Cansu starts, and then they alternate moves. In one move, a player takes either the first or the last digit of \(n\) and adds it to the end of their number, and the digit that wasn't taken is added to the end of their opponent's number. Both digits are removed from \(n\) afterwards, and the game ends when \(n\) becomes empty. The winner is the player whose number is larger. If their numbers are equal, then it's a draw.

As Deniz and Cansu are both smart people, they always know which move is best for them (e. g. they both try to win, and if they can't, they try to draw). With that in mind, can you find out who's going to win today's game?

Input

The first line contains a single integer, \(m\) — the length of the number. It's guaranteed that \(m\) is even.

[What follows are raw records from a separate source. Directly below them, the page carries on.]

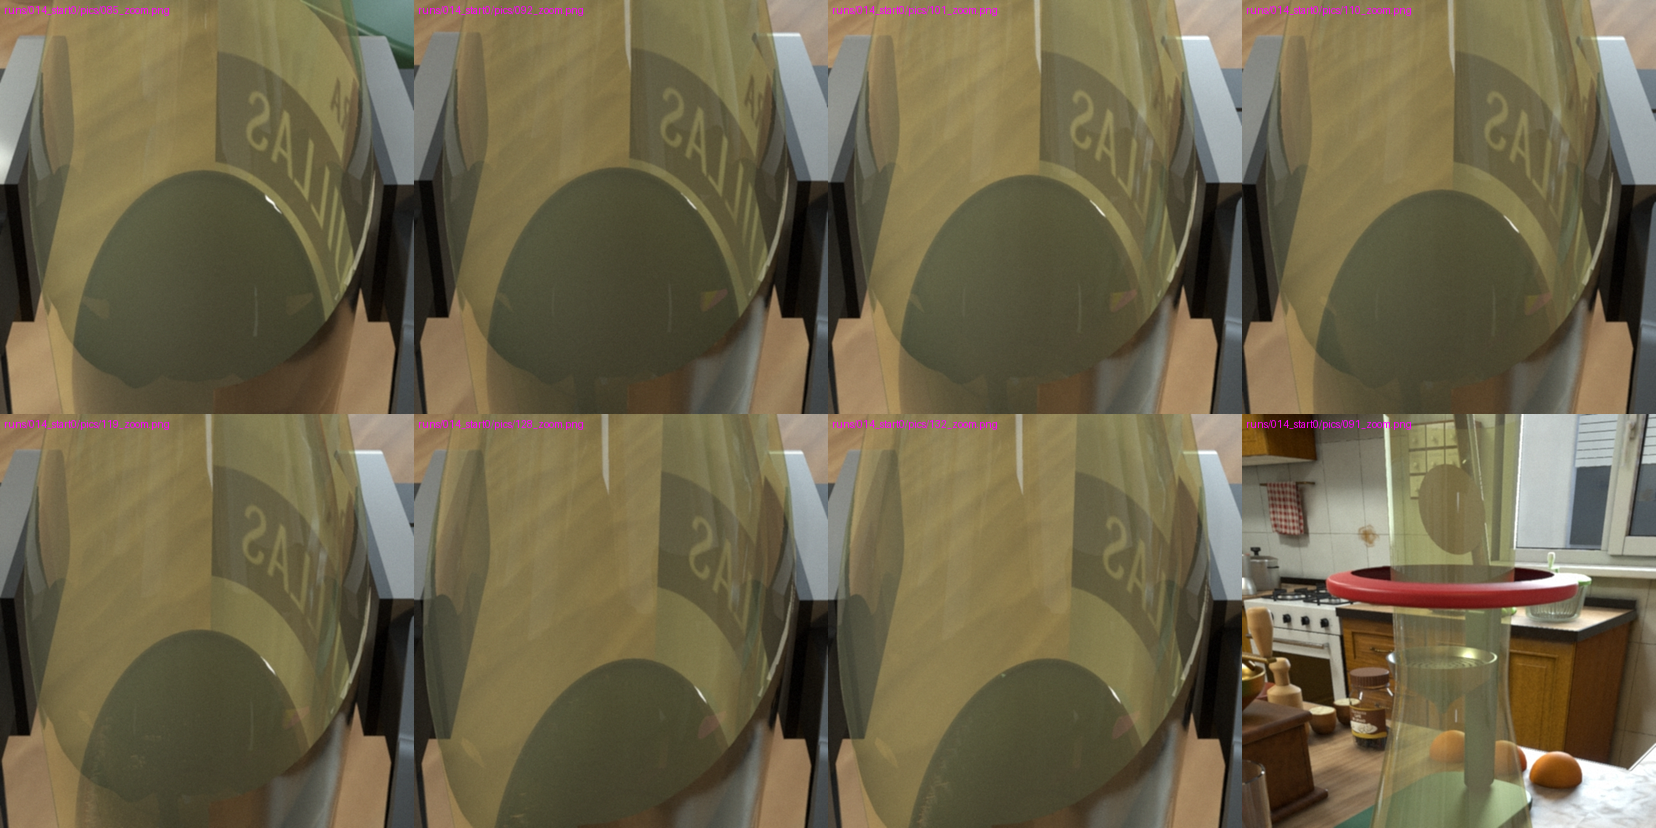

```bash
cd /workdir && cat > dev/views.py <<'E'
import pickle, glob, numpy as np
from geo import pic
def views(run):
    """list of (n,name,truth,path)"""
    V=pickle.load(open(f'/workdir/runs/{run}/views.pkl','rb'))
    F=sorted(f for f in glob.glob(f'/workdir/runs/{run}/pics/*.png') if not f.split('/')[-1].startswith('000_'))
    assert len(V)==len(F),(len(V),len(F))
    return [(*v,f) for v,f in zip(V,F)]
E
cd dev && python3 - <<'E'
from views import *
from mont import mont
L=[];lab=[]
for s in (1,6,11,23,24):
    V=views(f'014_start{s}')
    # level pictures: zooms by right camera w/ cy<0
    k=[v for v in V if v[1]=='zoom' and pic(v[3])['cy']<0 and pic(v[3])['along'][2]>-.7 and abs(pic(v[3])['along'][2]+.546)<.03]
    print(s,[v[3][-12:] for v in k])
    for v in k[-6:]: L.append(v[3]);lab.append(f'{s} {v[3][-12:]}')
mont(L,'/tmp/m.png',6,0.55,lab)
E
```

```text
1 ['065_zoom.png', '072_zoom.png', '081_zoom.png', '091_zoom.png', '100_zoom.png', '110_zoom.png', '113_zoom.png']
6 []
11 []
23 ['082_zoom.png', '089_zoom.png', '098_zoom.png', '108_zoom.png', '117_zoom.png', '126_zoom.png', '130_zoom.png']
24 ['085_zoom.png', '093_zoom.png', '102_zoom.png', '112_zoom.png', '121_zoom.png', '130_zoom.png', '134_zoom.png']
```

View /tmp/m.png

The next line contains a single integer \(n\) of length \(m\). It's guaranteed that there are no zeroes in \(n\).

• \(2 \le m \le 2 \cdot 10^5\)

Output

Print the result of the game if both players play optimally. If Cansu wins, print Cansu. If Deniz wins, print Deniz. If it's a draw, print Draw.

Example

Input 1:

6
138521

Output 1:

Deniz

Input 2:

4
6776

Output 2:

Draw

Explanation

Input 1:

One of the possible games Cansu and Deniz can play:

• Cansu picks the last digit in \(m\): \(c = 1\), \(d = 1\), \(m = 3852\)
• Deniz picks the first digit in \(m\): \(c = 12\), \(d = 13\), \(m = 85\)
• Cansu picks the last digit in \(m\): \(c = 125\), \(d = 138\), \(m\) is now empty.

Deniz wins because \(c = 125 < 138 = d\). Neither of the players follows any strategy in this particular exemplary game, so it doesn't show that Deniz wins if both play optimally.